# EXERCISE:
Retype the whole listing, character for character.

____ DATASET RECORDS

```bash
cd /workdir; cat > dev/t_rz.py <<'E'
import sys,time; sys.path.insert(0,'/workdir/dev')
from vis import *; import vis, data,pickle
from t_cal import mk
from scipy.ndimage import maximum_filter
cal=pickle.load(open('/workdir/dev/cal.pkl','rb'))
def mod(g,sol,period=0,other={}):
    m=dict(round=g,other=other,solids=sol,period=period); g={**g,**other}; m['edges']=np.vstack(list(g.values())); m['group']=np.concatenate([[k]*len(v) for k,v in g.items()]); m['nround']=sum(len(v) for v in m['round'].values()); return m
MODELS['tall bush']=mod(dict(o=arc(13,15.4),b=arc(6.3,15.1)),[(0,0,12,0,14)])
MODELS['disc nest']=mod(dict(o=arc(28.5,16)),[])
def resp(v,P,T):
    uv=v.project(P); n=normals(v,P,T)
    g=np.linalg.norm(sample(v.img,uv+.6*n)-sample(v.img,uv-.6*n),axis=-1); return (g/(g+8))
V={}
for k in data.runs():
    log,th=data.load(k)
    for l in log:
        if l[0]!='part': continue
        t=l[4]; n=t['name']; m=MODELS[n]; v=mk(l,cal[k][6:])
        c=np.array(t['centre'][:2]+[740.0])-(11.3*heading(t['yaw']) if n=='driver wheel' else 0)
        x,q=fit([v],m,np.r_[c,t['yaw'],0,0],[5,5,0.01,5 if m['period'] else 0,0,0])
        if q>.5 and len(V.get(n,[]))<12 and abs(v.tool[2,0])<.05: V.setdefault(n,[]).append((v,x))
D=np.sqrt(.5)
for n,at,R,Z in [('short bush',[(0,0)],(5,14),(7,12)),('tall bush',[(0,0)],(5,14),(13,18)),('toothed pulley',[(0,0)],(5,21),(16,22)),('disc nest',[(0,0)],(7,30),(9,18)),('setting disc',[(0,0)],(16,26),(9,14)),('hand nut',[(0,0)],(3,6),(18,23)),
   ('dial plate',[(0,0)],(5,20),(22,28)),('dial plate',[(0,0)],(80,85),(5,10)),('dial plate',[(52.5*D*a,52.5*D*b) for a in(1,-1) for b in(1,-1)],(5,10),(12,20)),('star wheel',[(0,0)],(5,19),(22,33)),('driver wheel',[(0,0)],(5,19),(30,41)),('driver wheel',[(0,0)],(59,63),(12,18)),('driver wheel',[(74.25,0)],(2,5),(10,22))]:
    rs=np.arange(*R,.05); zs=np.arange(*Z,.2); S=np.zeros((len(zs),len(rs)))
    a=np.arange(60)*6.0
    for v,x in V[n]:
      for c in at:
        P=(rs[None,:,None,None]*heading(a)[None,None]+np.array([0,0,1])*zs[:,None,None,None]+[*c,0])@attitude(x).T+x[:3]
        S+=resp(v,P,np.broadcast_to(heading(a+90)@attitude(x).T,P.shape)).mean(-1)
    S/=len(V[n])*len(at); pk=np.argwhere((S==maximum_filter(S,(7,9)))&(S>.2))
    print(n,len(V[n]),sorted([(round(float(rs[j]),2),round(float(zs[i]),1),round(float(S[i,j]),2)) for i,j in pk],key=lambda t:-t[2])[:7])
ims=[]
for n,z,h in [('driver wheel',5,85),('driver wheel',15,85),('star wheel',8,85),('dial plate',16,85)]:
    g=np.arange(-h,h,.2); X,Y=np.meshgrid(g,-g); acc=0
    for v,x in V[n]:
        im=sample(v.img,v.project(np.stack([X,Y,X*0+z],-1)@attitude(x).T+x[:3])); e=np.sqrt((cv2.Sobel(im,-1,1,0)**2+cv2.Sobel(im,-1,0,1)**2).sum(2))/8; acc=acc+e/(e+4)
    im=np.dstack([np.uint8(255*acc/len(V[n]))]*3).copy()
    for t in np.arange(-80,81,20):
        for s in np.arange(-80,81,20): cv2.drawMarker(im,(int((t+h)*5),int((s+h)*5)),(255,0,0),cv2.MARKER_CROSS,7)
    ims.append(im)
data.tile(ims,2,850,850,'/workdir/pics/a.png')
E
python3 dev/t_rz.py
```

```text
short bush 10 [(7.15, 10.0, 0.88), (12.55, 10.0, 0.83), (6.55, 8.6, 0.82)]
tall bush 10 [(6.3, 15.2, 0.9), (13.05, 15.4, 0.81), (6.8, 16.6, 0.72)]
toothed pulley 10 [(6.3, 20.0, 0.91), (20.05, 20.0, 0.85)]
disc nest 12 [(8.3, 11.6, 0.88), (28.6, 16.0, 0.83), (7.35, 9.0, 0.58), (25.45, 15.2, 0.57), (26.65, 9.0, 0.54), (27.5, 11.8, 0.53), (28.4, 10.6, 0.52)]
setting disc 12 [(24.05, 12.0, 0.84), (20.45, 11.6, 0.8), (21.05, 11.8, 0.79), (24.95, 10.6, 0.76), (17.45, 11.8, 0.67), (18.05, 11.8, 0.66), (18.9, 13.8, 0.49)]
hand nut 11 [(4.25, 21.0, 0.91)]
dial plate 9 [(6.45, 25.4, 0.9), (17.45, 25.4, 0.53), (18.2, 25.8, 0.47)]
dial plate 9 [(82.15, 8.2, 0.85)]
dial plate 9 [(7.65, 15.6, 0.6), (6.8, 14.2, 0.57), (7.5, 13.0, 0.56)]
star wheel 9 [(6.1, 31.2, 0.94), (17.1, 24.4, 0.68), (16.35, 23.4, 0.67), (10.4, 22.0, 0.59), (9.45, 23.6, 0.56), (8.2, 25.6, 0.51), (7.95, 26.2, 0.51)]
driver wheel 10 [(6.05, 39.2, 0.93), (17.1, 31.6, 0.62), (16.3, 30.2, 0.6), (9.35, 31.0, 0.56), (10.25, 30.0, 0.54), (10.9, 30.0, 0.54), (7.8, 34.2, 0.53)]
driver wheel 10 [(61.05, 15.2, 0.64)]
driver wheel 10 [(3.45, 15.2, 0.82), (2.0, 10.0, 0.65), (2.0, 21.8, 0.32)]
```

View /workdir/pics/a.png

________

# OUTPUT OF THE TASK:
```bash
cd /workdir; cat > dev/t_rz.py <<'E'
import sys,time; sys.path.insert(0,'/workdir/dev')
from vis import *; import vis, data,pickle
from t_cal import mk
from scipy.ndimage import maximum_filter
cal=pickle.load(open('/workdir/dev/cal.pkl','rb'))
def mod(g,sol,period=0,other={}):
    m=dict(round=g,other=other,solids=sol,period=period); g={**g,**other}; m['edges']=np.vstack(list(g.values())); m['group']=np.concatenate([[k]*len(v) for k,v in g.items()]); m['nround']=sum(len(v) for v in m['round'].values()); return m
MODELS['tall bush']=mod(dict(o=arc(13,15.4),b=arc(6.3,15.1)),[(0,0,12,0,14)])
MODELS['disc nest']=mod(dict(o=arc(28.5,16)),[])
def resp(v,P,T):
    uv=v.project(P); n=normals(v,P,T)
    g=np.linalg.norm(sample(v.img,uv+.6*n)-sample(v.img,uv-.6*n),axis=-1); return (g/(g+8))
V={}
for k in data.runs():
    log,th=data.load(k)
    for l in log:
        if l[0]!='part': continue
        t=l[4]; n=t['name']; m=MODELS[n]; v=mk(l,cal[k][6:])
        c=np.array(t['centre'][:2]+[740.0])-(11.3*heading(t['yaw']) if n=='driver wheel' else 0)
        x,q=fit([v],m,np.r_[c,t['yaw'],0,0],[5,5,0.01,5 if m['period'] else 0,0,0])
        if q>.5 and len(V.get(n,[]))<12 and abs(v.tool[2,0])<.05: V.setdefault(n,[]).append((v,x))
D=np.sqrt(.5)
for n,at,R,Z in [('short bush',[(0,0)],(5,14),(7,12)),('tall bush',[(0,0)],(5,14),(13,18)),('toothed pulley',[(0,0)],(5,21),(16,22)),('disc nest',[(0,0)],(7,30),(9,18)),('setting disc',[(0,0)],(16,26),(9,14)),('hand nut',[(0,0)],(3,6),(18,23)),
   ('dial plate',[(0,0)],(5,20),(22,28)),('dial plate',[(0,0)],(80,85),(5,10)),('dial plate',[(52.5*D*a,52.5*D*b) for a in(1,-1) for b in(1,-1)],(5,10),(12,20)),('star wheel',[(0,0)],(5,19),(22,33)),('driver wheel',[(0,0)],(5,19),(30,41)),('driver wheel',[(0,0)],(59,63),(12,18)),('driver wheel',[(74.25,0)],(2,5),(10,22))]:
    rs=np.arange(*R,.05); zs=np.arange(*Z,.2); S=np.zeros((len(zs),len(rs)))
    a=np.arange(60)*6.0
    for v,x in V[n]:
      for c in at:
        P=(rs[None,:,None,None]*heading(a)[None,None]+np.array([0,0,1])*zs[:,None,None,None]+[*c,0])@attitude(x).T+x[:3]
        S+=resp(v,P,np.broadcast_to(heading(a+90)@attitude(x).T,P.shape)).mean(-1)
    S/=len(V[n])*len(at); pk=np.argwhere((S==maximum_filter(S,(7,9)))&(S>.2))
    print(n,len(V[n]),sorted([(round(float(rs[j]),2),round(float(zs[i]),1),round(float(S[i,j]),2)) for i,j in pk],key=lambda t:-t[2])[:7])
ims=[]
for n,z,h in [('driver wheel',5,85),('driver wheel',15,85),('star wheel',8,85),('dial plate',16,85)]:
    g=np.arange(-h,h,.2); X,Y=np.meshgrid(g,-g); acc=0
    for v,x in V[n]:
        im=sample(v.img,v.project(np.stack([X,Y,X*0+z],-1)@attitude(x).T+x[:3])); e=np.sqrt((cv2.Sobel(im,-1,1,0)**2+cv2.Sobel(im,-1,0,1)**2).sum(2))/8; acc=acc+e/(e+4)
    im=np.dstack([np.uint8(255*acc/len(V[n]))]*3).copy()
    for t in np.arange(-80,81,20):
        for s in np.arange(-80,81,20): cv2.drawMarker(im,(int((t+h)*5),int((s+h)*5)),(255,0,0),cv2.MARKER_CROSS,7)
    ims.append(im)
data.tile(ims,2,850,850,'/workdir/pics/a.png')
E
python3 dev/t_rz.py
```

```text
short bush 10 [(7.15, 10.0, 0.88), (12.55, 10.0, 0.83), (6.55, 8.6, 0.82)]
tall bush 10 [(6.3, 15.2, 0.9), (13.05, 15.4, 0.81), (6.8, 16.6, 0.72)]
toothed pulley 10 [(6.3, 20.0, 0.91), (20.05, 20.0, 0.85)]
disc nest 12 [(8.3, 11.6, 0.88), (28.6, 16.0, 0.83), (7.35, 9.0, 0.58), (25.45, 15.2, 0.57), (26.65, 9.0, 0.54), (27.5, 11.8, 0.53), (28.4, 10.6, 0.52)]
setting disc 12 [(24.05, 12.0, 0.84), (20.45, 11.6, 0.8), (21.05, 11.8, 0.79), (24.95, 10.6, 0.76), (17.45, 11.8, 0.67), (18.05, 11.8, 0.66), (18.9, 13.8, 0.49)]
hand nut 11 [(4.25, 21.0, 0.91)]
dial plate 9 [(6.45, 25.4, 0.9), (17.45, 25.4, 0.53), (18.2, 25.8, 0.47)]
dial plate 9 [(82.15, 8.2, 0.85)]
dial plate 9 [(7.65, 15.6, 0.6), (6.8, 14.2, 0.57), (7.5, 13.0, 0.56)]
star wheel 9 [(6.1, 31.2, 0.94), (17.1, 24.4, 0.68), (16.35, 23.4, 0.67), (10.4, 22.0, 0.59), (9.45, 23.6, 0.56), (8.2, 25.6, 0.51), (7.95, 26.2, 0.51)]
driver wheel 10 [(6.05, 39.2, 0.93), (17.1, 31.6, 0.62), (16.3, 30.2, 0.6), (9.35, 31.0, 0.56), (10.25, 30.0, 0.54), (10.9, 30.0, 0.54), (7.8, 34.2, 0.53)]
driver wheel 10 [(61.05, 15.2, 0.64)]
driver wheel 10 [(3.45, 15.2, 0.82), (2.0, 10.0, 0.65), (2.0, 21.8, 0.32)]
```

View /workdir/pics/a.png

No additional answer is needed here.